Will Apple Continue to Soar?
Going by valuation metrics, P/E (ttm) of AAPL is 32.3 times versus the industry-average of 26.5 times. Forward P/E of AAPL is 34.2 times versus the industry score of 23.0 times. Though these measures point to a higher valuation of Apple than the industry, a higher P/E is always not a sign of worry. It shows investors’ confidence in a particular stock among the bunch.
Investors should note that return-on-equity of Apple is 70.7%, higher than industry average of 52.5%. Plus, both return-on-assets and return-on-capital of Apple are higher than the industry measures. The estimated 3-5-year EPS growth of Apple is now 11.0% versus 7% of the industry measure.
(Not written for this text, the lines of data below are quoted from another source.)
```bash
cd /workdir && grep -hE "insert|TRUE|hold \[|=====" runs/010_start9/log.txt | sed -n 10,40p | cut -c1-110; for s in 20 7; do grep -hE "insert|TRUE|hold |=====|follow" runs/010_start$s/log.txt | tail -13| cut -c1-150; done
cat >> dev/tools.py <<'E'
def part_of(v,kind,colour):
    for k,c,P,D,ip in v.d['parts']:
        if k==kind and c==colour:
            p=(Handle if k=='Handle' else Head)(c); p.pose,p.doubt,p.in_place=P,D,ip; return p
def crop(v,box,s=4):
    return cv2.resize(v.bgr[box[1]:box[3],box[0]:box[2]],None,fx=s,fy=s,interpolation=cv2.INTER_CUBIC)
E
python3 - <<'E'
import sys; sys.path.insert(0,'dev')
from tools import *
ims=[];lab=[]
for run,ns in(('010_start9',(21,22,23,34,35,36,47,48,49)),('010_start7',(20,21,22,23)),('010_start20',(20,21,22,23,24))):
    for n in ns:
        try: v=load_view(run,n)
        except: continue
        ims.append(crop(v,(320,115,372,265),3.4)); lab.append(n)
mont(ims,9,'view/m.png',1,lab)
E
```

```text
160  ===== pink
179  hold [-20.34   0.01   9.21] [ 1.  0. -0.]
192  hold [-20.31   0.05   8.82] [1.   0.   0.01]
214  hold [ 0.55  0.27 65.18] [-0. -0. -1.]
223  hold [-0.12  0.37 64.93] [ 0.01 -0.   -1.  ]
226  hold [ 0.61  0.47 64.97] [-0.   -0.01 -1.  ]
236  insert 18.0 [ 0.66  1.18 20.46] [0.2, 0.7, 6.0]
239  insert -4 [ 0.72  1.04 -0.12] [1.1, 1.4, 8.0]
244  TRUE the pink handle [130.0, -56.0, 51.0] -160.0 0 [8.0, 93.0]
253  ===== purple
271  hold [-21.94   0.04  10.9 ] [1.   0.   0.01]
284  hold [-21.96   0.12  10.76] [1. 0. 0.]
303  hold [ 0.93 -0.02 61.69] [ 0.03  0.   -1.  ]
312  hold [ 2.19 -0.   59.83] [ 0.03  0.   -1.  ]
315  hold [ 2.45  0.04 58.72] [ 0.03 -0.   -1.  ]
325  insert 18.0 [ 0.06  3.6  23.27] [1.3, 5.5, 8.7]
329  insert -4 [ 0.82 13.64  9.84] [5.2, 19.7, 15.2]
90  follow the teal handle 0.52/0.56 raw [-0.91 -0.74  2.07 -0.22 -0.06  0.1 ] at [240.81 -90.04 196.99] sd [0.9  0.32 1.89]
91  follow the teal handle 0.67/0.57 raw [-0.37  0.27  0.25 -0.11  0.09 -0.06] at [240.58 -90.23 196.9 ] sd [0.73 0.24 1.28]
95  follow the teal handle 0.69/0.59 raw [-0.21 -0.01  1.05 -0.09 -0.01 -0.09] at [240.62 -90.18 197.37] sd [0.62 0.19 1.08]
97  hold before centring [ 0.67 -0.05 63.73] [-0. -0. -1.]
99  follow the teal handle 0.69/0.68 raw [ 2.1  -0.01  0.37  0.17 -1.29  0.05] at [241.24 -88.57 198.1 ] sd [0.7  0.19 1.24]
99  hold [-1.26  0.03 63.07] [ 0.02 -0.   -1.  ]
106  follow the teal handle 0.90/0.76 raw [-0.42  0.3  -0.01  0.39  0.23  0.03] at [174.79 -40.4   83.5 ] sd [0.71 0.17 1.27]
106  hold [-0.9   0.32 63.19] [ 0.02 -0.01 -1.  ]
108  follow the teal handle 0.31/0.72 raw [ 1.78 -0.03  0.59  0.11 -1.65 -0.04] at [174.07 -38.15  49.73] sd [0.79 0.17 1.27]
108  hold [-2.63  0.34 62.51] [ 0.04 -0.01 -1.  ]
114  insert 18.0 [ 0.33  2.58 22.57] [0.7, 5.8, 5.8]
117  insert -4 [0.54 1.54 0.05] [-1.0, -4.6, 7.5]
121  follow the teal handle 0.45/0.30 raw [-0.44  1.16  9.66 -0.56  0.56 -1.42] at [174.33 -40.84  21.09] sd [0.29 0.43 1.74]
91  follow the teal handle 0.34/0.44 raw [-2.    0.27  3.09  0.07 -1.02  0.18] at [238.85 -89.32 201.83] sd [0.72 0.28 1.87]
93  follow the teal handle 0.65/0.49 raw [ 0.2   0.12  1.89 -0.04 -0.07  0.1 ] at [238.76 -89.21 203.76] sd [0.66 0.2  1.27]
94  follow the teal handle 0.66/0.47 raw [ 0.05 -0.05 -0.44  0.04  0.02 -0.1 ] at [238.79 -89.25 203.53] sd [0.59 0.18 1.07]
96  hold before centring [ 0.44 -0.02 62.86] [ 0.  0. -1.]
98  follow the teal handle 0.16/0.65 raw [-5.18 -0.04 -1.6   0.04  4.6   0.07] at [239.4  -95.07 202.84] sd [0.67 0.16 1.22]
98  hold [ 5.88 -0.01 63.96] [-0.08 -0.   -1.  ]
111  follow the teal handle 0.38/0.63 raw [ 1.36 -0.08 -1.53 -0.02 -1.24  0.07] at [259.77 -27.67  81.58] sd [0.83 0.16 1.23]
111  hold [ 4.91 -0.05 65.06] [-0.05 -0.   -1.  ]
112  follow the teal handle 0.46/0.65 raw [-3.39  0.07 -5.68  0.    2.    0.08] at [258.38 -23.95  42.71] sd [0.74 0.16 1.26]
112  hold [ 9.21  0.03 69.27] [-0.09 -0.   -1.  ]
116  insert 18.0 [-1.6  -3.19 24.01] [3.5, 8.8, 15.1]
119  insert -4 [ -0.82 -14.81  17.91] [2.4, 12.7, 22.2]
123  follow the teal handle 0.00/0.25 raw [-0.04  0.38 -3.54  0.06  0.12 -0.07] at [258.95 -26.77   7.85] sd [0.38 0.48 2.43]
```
The above numbers explain why Apple shares have possibilities to soar higher. Investors should note that the AAPL stock has a Zacks Rank #3 (Hold).
ETFs to Tap
Given this, investors could consider the following ETFs with the largest allocation to Apple. These funds have Apple as the top or second firm with a double-digit allocation and sport a Zacks Rank #1 (Strong Buy) with a Medium risk outlook (read: Warren Buffett Bets Big on Apple: Buy These ETFs).
iShares Dow Jones US Technology ETF IYW – APPL is at the helm with 20.39% weight. The fund has a Zacks Rank #1.
Select Sector SPDR Technology ETF XLK – APPL holds the top spot with 21.59% weight. The fund has a Zacks Rank #1.
Vanguard Information Technology ETF VGT – APPL occupies the first location with 19.44% weight.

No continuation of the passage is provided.